La epifanía para mí, ahora, sólo puede ser la alegría, la perfecta ilusión de mi hija con la que espera los juguetes que les ha pedido a los Reyes Magos con caligrafía preescolar en una cartita que es en sí misma un regalo para su padre, una muestra impecable de la candidez y la creatividad infantil.
Esta noche, en algún momento (la imaginación casi siempre sugiere que de madrugada, muy cerca de la hora del amanecer) harán su aparición mágica de cada año, cumplirán su cita con la inocencia iluminada y la emoción perfecta. Mañana, volverá a cumplirse el milagro de ese prodigio, tan encantador como increíble, pero verosímil, que quizá la suya sea la visita más viva y sugestiva del imaginario del mundo occidental. ¡Ay de aquel que no se haya emocionado hasta el delirio con la visión sobrenatural de descubrir un regalo real al pie del árbol de Navidad la mañana de algún 6 de enero de su primera infancia!
Recordar al niño que fui, al filo de los siete años que tiene mi hija, el que tuvo la alegría, la perfecta ilusión, es un ejercicio de nostalgia no apto para sentimentales.

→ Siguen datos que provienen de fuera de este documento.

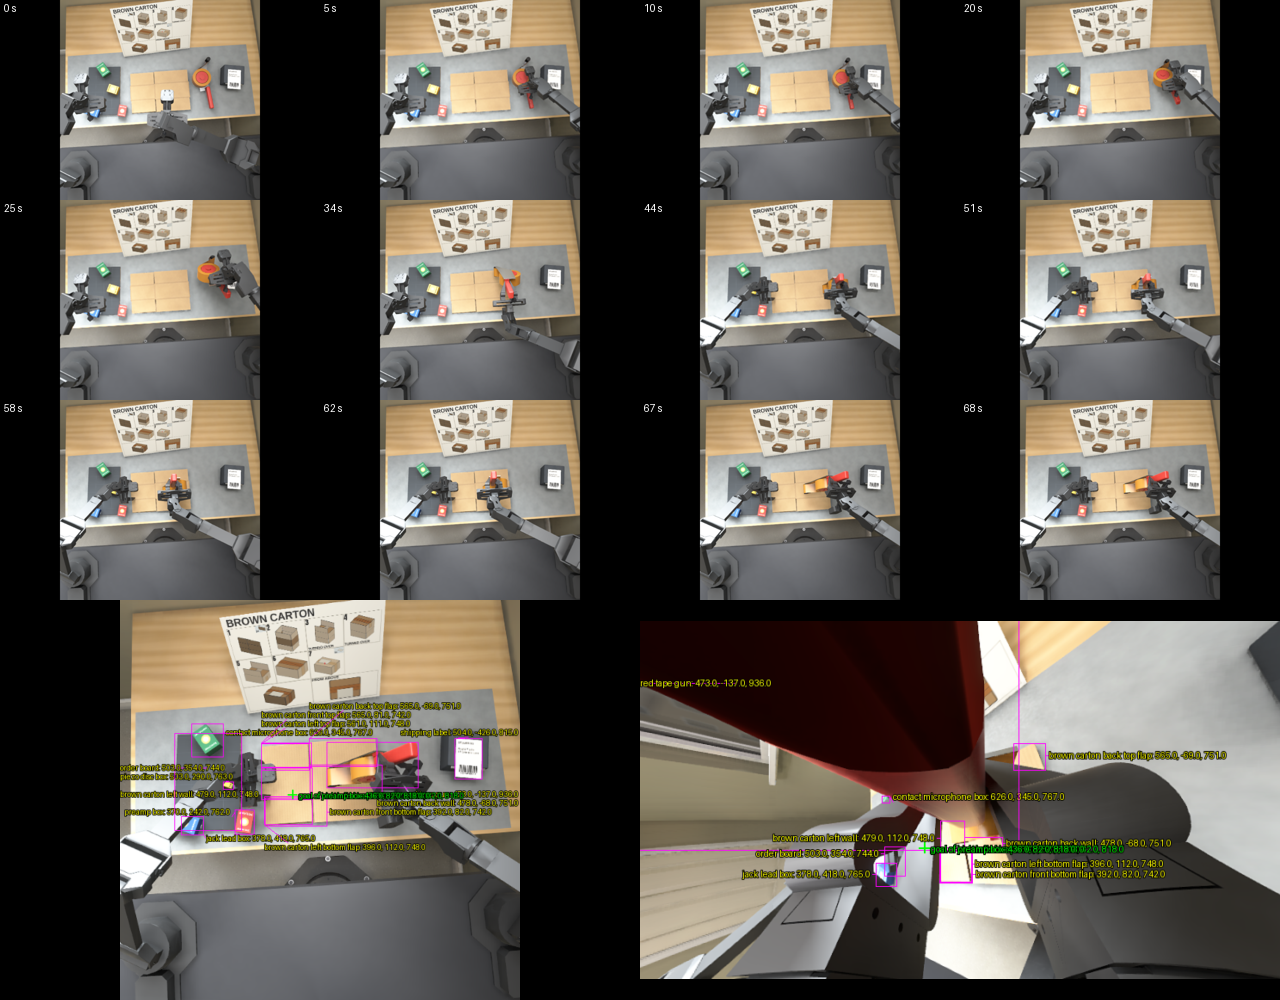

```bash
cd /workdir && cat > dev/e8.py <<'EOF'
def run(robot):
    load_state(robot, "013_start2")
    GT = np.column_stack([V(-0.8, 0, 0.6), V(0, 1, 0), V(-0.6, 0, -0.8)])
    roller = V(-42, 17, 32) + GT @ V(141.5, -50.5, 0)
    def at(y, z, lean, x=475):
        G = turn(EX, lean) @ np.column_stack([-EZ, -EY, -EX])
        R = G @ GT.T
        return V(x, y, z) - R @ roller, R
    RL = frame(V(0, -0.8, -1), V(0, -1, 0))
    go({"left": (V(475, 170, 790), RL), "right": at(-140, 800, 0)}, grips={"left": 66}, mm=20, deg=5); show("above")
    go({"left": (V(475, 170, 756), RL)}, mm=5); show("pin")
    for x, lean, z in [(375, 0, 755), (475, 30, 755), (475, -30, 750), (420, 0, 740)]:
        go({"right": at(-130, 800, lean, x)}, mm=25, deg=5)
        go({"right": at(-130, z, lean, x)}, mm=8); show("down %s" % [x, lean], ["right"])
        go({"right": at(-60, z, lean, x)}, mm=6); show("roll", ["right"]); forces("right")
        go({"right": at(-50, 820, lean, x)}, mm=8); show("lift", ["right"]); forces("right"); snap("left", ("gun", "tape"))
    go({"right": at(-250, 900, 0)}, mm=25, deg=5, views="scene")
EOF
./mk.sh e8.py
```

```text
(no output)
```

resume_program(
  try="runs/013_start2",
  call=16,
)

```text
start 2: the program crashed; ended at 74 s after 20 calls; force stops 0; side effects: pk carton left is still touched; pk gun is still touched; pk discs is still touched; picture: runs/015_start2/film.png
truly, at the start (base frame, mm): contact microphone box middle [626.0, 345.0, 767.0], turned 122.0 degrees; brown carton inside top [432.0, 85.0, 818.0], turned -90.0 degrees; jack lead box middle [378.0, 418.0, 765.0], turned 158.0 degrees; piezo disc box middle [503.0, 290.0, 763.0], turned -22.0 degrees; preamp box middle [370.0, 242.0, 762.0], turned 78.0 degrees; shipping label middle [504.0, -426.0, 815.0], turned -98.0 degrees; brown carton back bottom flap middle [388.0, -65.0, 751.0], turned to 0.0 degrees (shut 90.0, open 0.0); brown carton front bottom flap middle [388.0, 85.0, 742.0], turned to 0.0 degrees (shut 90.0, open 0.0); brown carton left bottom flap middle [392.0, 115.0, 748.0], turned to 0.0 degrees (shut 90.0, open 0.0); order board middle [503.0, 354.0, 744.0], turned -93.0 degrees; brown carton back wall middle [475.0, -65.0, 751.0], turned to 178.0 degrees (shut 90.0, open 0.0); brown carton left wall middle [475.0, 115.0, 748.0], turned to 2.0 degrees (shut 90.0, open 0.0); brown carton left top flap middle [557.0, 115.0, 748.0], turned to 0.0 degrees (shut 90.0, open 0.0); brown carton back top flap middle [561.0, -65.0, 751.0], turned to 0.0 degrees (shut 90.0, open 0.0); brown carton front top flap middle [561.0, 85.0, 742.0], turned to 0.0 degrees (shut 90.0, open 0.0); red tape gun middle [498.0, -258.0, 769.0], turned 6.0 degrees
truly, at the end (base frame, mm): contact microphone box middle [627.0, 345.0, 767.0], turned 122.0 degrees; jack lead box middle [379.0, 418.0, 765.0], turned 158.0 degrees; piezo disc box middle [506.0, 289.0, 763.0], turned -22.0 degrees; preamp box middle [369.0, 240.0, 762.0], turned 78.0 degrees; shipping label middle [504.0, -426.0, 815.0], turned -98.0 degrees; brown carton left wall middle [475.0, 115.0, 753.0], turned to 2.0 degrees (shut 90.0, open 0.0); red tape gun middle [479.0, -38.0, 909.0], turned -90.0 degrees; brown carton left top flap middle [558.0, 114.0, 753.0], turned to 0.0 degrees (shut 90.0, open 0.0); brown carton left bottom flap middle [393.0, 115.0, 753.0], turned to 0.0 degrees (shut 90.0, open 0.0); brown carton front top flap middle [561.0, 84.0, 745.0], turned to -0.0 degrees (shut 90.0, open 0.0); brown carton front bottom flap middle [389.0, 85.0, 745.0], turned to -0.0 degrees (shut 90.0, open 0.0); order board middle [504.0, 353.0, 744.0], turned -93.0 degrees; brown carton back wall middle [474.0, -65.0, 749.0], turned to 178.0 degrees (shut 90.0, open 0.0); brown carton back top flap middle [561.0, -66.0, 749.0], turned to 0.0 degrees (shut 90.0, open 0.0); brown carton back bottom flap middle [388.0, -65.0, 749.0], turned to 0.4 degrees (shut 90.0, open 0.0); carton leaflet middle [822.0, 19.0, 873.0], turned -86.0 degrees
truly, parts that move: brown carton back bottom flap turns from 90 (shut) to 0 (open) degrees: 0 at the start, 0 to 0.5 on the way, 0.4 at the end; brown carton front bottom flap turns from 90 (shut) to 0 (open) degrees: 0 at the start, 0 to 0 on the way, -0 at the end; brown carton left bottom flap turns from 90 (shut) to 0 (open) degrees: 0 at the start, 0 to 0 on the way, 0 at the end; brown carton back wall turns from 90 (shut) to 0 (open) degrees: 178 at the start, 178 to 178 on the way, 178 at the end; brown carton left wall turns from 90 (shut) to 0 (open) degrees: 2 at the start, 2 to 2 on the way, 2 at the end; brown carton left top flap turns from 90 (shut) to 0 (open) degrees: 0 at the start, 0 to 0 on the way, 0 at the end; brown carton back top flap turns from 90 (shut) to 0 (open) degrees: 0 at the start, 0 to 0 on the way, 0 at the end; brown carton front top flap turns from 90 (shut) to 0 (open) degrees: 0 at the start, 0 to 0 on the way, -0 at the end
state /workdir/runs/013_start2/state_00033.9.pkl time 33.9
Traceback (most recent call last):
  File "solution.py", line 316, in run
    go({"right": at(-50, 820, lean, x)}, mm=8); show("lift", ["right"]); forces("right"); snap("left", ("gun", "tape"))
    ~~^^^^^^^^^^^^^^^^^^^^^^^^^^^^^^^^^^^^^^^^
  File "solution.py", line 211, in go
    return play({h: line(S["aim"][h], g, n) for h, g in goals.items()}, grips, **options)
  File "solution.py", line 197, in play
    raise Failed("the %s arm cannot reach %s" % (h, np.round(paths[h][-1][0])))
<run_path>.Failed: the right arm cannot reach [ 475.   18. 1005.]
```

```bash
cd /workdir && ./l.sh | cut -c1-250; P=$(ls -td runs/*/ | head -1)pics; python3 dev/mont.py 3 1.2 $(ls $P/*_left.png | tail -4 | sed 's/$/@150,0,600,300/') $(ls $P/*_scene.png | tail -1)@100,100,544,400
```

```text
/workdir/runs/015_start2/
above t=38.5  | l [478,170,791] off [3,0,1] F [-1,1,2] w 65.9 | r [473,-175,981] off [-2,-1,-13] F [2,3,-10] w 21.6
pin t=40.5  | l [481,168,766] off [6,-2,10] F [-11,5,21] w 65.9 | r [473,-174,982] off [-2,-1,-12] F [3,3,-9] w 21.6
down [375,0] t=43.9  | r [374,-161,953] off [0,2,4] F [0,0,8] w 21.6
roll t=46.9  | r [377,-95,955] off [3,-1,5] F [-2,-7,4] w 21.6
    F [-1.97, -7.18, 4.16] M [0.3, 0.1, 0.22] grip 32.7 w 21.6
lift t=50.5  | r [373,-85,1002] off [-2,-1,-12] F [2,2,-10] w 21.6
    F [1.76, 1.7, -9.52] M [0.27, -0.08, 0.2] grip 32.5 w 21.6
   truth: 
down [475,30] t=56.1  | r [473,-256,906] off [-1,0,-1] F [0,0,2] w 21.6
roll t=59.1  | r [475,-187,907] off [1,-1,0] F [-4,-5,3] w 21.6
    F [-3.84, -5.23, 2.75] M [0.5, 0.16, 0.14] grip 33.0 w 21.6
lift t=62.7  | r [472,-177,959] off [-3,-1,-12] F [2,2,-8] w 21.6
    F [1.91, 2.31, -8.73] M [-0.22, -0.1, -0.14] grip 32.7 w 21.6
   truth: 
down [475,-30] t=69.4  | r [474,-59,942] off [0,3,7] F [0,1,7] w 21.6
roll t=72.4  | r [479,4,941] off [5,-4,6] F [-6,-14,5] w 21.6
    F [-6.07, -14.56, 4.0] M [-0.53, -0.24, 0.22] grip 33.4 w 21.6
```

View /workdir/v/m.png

La epifanía es el milagro que se repite en otros, que la viven intacta, generación tras generación, como otros lo hicimos y otros, antes, lo hicieron: como una aparición mágica y uno de los momentos dorados, de salvaje felicidad de la infancia.
Pero un día se acabará, los años están contados, tarde o temprano para cada uno se romperá el encanto, se revelará triste la verdad, que suele ser uno de los primeros descalabros inolvidables y definitivos, como la decepción amorosa o el descubrimiento de la injusticia, en el duro aprendizaje de la vida.